Story from sustainlane.com
Ah, urban cycling – a playground for young, biking die-hards swerving in and out of motor traffic or for those in expensive gear and rock-hard bodies, right?
Well, not exactly. Though some cities’ cyclists still fit the stereotype, there’s a move afoot to make bicycles the vehicle for the masses. And in Portland – recently named “most bike-friendly major city in the U.S.” by the League of American Bicyclists – it’s working. Here, you need neither a hip messenger bag nor bank-breaking gear in order to ride a bicycle.
Everybody’s doin’ it, says Mia Birk, a former city employee who helped lead Portland’s efforts to make the city more bike-friendly. It’s estimated that 16 percent of Portlanders commute on bikes.
Portland devoted itself early on to some pretty serious cycle-conscious city planning, passing a bill in the 1970s that set aside one percent of state highway funds for bike lanes and paths. Today the city has more than 270 miles of bikeways and recently created the country’s first ever highly-visible, bright green bike boxes. The boxes are painted on the asphalt at intersections where bikers share the road with drivers. Cyclists stop in the green boxes to wait for the light to change; cars stop behind them. This way, cyclists are always in drivers’ sightlines, and out of danger.
If you stand in front of Birk’s house, which sits on a major bikes-only boulevard, you’ll see thousands of cyclists pass by daily, she says. Traffic includes men in business suits, women in skirts and high heels, children on their way to school, and any other kind of rider you can possibly imagine.
“We have a surprisingly broad bike culture,” says Birk, who now heads up Alta Planning and Design, a consulting firm that advises cities across the country on how to become more friendly to two-wheelers.
And while no one can deny the health and environmental benefits of all that cycling, there’s another one: cash. And not just a little bit either. A study completed last year for the City of Portland by Alta Planning and Design, found that in 2006 bike-related business generated $63m worth of activity in the city’s economy and employed as many as 800 people. Alta estimates that in 2007, bike-related biz spurred around $100m worth of activity in the city’s economy.

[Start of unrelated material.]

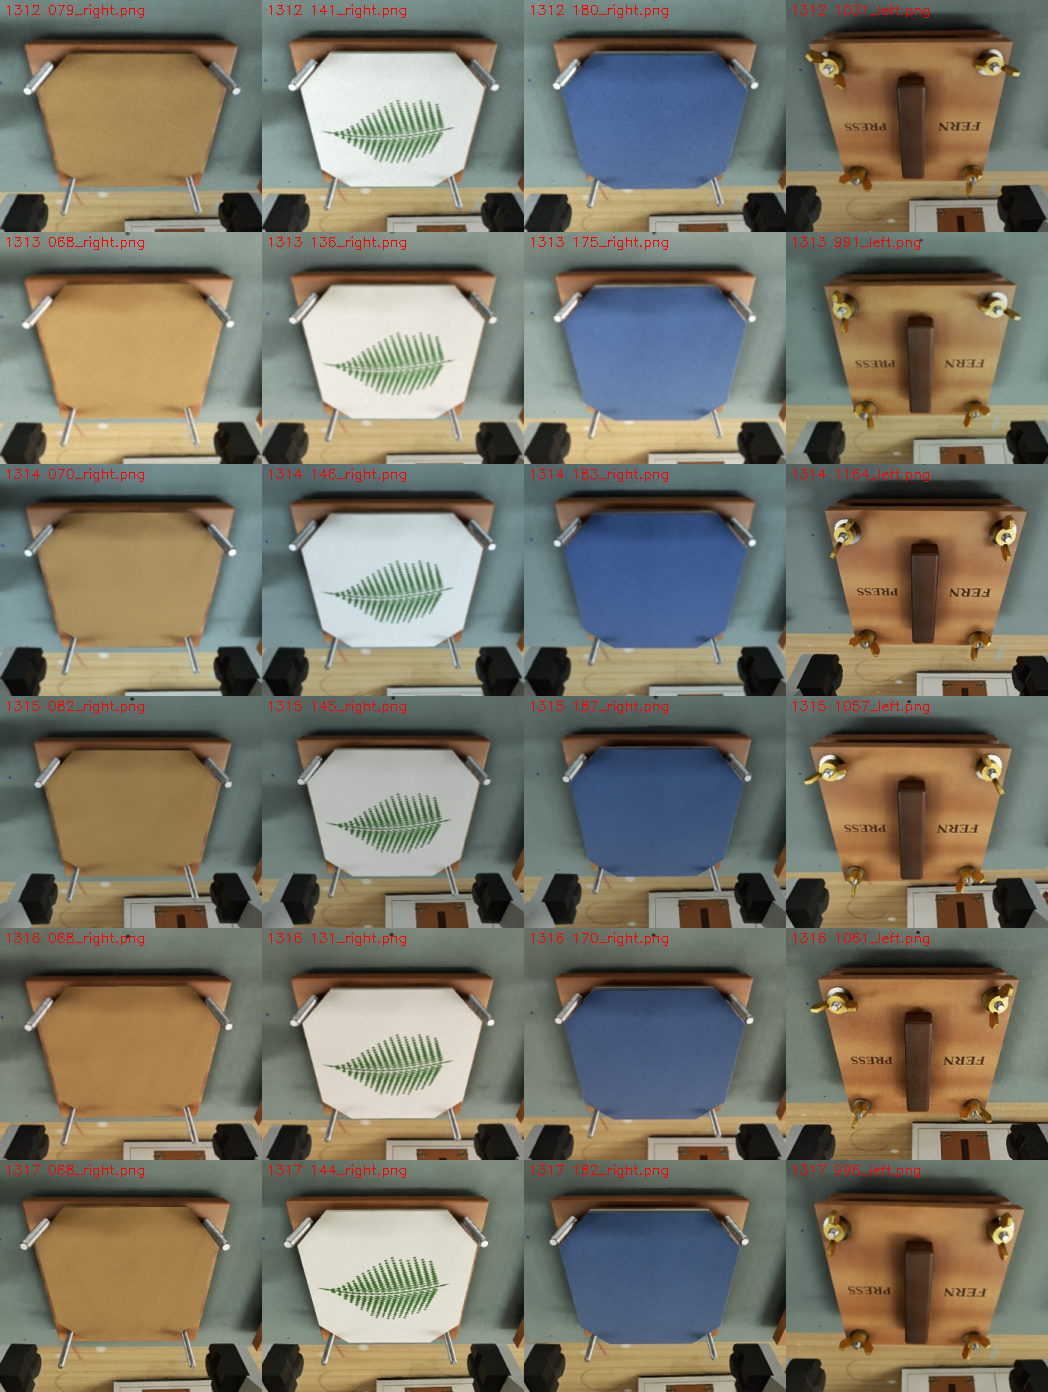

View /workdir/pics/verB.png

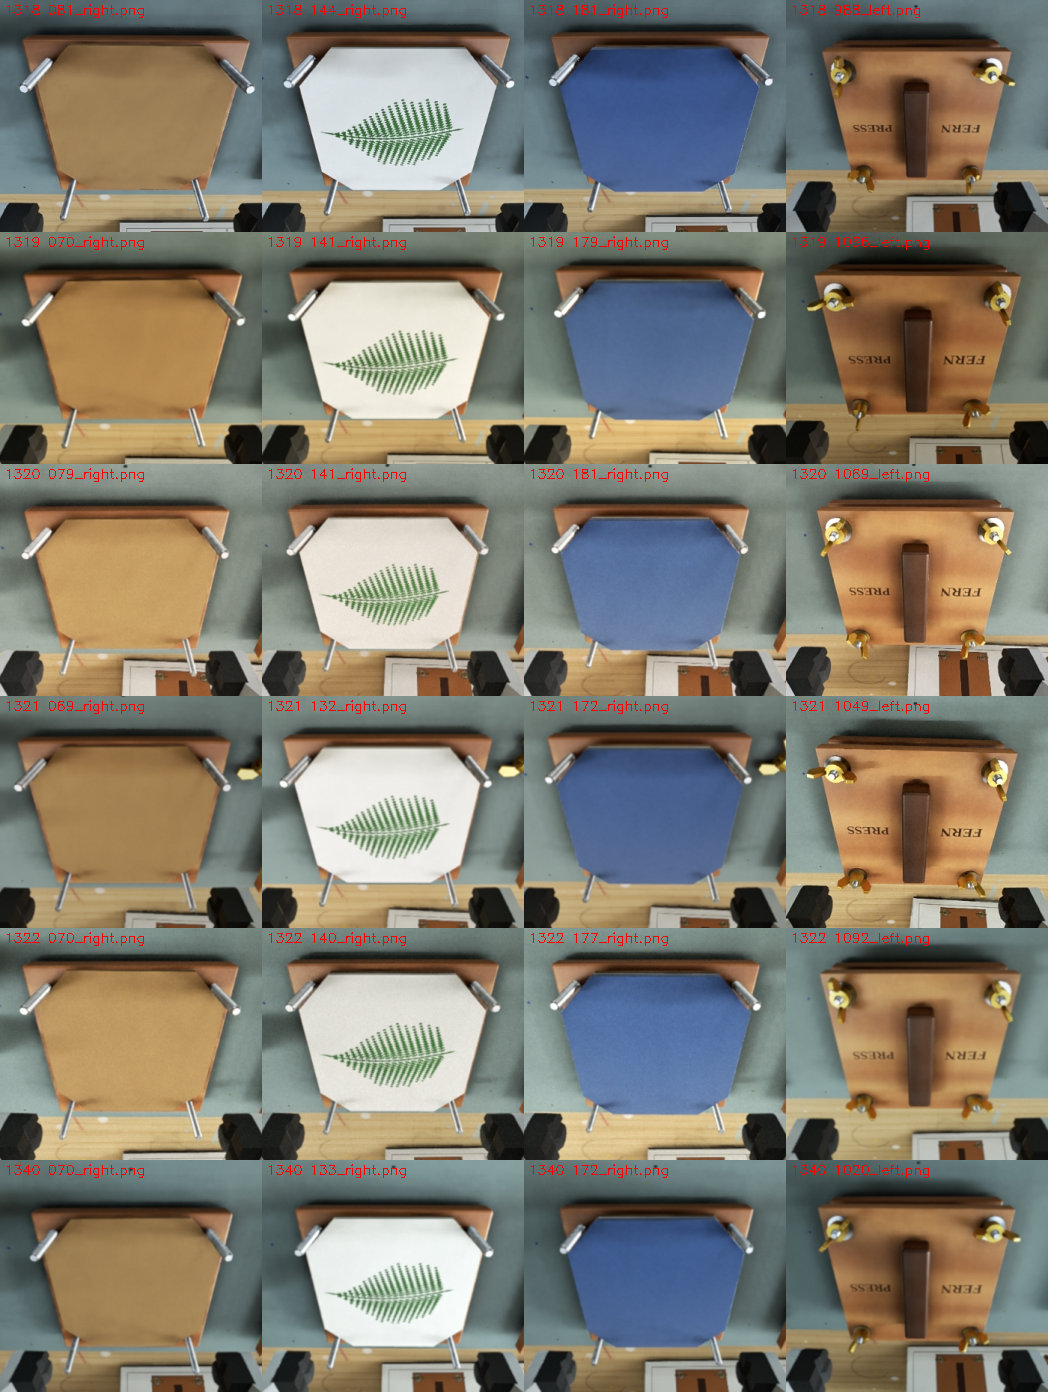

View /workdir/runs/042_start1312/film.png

“It’s the American way to look for economic opportunities,” says Birk. “All these businesses have popped up to serve the bicycle community.”
Not included in the study is the growing pedal-powered industry in Portland – businesses that rely on the strength of their employees’ quadriceps. This includes pizzerias and bakeries that deliver by bike, popsicle peddlers, and at least one business that runs on 100-percent renewable energy: Fossil Fuel Free Lawn and Garden Care, a full-service lawn and gardening business, whose workers ride bikes to jobs and have nary a power-tool in their wagons.
As Birk sees it, Portland has two big hills it needs to power over in the coming years. The first? E nsuring that the next generation of Portlanders are taught that biking is the preferred way to get where they’re going. That’s the goal of Portland’s bicycle education program, now in about fifty of its 200 or so elementary schools.
The second hurdle is finding a way to get the cycling message out to immigrant and minority communities. Many of these communities are located far from the city’s center, where major roadways make safe biking less viable.
Still, the sheer number and variety of bikers, Birk says, is eye-boggling. She says visiting a city’s downtown is never a good indicator of bike culture because these areas are typically not safe for cycling.
“Yet even in [Portland’s] downtown, you will see so many bicyclists, you will be blown away . You’ll go down on the waterfront and be blown away. You cannot believe there are this many people biking.”